I risultati hanno mostrato che è probabile che le persone comuni seguano gli ordini impartiti da una figura autoritaria, fino al punto di uccidere un essere umano innocente. L’obbedienza all’autorità è semplicemente radicata in tutti noi, dal modo in cui siamo cresciuti da bambini.
9. Il falso consenso
In questo esperimento, i ricercatori hanno chiesto agli studenti universitari se sarebbero stati disposti a camminare per il campus per 30 minuti indossando un cartellone pubblicitario a forma di sandwich con il messaggio: “Mangia da Joe”. Dopodiché i ricercatori hanno chiesto agli studenti di stimare quante altre persone avrebbero accettato.
Gli studiosi hanno scoperto che coloro che hanno accettato di indossare il cartellone credevano che anche la maggior parte delle persone avrebbe accettato; mentre coloro che hanno rifiutato hanno pensato che anche la maggior parte delle persone avrebbe rifiutato. Quindi, indipendentemente dal fatto che accettassero o meno, i partecipanti erano fermamente convinti che la maggior parte delle persone avrebbe fatto la stessa scelta.
I risultati dimostrano quello che in psicologia è noto come effetto del falso consenso. Indipendentemente dalle nostre convinzioni, opzioni o comportamenti, tendiamo a credere che la maggior parte delle altre persone sia d’accordo con noi e agisca nel nostro stesso modo.
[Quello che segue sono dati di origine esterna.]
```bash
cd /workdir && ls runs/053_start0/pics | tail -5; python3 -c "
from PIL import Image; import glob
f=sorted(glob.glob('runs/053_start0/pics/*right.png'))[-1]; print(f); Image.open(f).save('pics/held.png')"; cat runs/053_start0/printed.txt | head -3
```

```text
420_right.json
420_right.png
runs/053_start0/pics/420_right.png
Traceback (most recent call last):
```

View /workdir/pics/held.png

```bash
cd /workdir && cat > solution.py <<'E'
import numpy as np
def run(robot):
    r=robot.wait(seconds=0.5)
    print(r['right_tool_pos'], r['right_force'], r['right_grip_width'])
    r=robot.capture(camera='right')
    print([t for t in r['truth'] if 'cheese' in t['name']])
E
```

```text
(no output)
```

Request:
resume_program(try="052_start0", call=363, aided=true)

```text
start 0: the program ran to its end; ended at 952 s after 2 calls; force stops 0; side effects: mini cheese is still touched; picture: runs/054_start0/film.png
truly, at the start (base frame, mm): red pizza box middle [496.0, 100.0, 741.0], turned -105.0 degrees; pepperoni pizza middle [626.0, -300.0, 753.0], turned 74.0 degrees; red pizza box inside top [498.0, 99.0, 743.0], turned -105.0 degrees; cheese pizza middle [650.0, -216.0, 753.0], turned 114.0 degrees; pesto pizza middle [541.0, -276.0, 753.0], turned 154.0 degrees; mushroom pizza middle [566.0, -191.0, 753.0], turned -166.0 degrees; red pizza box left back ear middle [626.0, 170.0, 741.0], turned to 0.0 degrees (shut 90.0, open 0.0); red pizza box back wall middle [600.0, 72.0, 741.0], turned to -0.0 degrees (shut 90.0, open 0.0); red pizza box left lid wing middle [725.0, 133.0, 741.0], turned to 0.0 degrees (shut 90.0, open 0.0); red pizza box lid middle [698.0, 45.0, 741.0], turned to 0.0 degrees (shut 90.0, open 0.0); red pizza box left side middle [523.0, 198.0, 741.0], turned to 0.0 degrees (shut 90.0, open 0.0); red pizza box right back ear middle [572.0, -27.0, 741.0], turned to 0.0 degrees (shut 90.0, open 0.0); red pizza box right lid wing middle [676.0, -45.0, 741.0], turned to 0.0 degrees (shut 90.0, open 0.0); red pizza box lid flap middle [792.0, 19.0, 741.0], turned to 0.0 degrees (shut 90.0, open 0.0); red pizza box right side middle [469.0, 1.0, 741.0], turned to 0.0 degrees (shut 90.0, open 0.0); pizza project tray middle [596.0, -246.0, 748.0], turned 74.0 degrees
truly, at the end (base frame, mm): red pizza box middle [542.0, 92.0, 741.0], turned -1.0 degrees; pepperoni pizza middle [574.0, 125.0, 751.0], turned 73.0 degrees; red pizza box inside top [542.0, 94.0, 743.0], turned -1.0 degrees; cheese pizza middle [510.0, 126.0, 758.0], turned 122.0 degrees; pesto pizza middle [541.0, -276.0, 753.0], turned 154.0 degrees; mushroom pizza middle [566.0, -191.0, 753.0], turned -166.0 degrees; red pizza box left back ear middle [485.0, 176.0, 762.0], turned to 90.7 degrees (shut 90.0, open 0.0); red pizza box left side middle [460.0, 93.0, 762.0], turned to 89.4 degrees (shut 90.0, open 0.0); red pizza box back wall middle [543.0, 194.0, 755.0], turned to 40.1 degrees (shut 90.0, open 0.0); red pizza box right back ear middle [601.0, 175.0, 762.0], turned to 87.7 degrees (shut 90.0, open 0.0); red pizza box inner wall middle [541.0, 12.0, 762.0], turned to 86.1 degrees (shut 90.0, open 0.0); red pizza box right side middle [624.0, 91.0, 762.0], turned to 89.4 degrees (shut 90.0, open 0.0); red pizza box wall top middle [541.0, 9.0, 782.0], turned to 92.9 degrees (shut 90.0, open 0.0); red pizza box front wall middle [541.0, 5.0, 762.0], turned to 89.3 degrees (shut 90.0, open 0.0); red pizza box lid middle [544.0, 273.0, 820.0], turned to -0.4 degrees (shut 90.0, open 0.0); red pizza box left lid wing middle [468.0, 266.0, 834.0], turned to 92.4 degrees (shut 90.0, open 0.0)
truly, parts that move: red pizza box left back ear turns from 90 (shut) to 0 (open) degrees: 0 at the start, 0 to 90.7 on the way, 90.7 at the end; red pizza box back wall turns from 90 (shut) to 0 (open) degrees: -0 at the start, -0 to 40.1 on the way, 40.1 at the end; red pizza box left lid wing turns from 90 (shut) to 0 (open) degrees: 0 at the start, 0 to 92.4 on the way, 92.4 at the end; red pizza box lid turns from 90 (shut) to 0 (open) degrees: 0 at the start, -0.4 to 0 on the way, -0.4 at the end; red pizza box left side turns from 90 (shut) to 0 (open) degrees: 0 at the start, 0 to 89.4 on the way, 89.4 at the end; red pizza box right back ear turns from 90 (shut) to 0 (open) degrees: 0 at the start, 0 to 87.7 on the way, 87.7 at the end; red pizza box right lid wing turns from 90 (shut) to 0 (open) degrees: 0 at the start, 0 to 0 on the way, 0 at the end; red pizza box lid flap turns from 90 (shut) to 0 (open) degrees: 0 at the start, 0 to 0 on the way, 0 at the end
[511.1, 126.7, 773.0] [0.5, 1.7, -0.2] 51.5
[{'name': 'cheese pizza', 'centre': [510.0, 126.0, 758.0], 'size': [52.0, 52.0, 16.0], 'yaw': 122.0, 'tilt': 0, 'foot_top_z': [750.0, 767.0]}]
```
10. L’incidente automobilistico
Nel 1974 fu condotto da Elizabeth Loftus e John Palmer un esperimento che mirava a dimostrare che formulare domande in un certo modo poteva influenzare il ricordo di un testimone oculare, distorcendo i loro ricordi di un evento specifico.
A una serie di persone furono fatte vedere immagini di due auto protagoniste di un incidente automobilistico e fu chiesto loro di stimare a che velocità andassero i veicoli. A seconda del verbo usato nella domanda (colpito, urtato, schiantata e distrutta) le persone aumentavano la stima della velocità percepita. In altre parole, la testimonianza oculare potrebbe essere distorta dal modo in cui vengono poste le domande.
11. L’esperimento del gorilla invisibile
Immaginate di guardare un breve video in cui sei persone, tre con magliette bianche e tre con magliette nere, si passano palloni da basket. Mentre guardi, devi tenere un conteggio silenzioso del numero di passaggi effettuati dalle persone in camicia bianca. Ad un certo punto, un gorilla entra nel mezzo dell’azione, affronta la telecamera e si batte il petto, quindi se ne va, trascorrendo nove secondi sullo schermo. Vedresti il gorilla?
Quasi tutti hanno l’intuizione che la risposta è “sì, certo che lo farei”. Come può qualcosa di così ovvio passare completamente inosservato? Ma durante questo esperimento all’Università di Harvard diversi anni fa, si scoprì che metà delle persone che guardavano il video e contavano i passaggi non vedevano il gorilla. Era come se il gorilla fosse invisibile.
Questo esperimento dimostra come spesso non vediamo tante cose che accadono attorno a noi.
12. Monster Study
Negli anni ’30 si pensava che le balbuzie avessero una causa organica o genetica. Il logopedista Wendell Johnson con questo esperimento voleva dimostrare l’inesattezza di questa teoria.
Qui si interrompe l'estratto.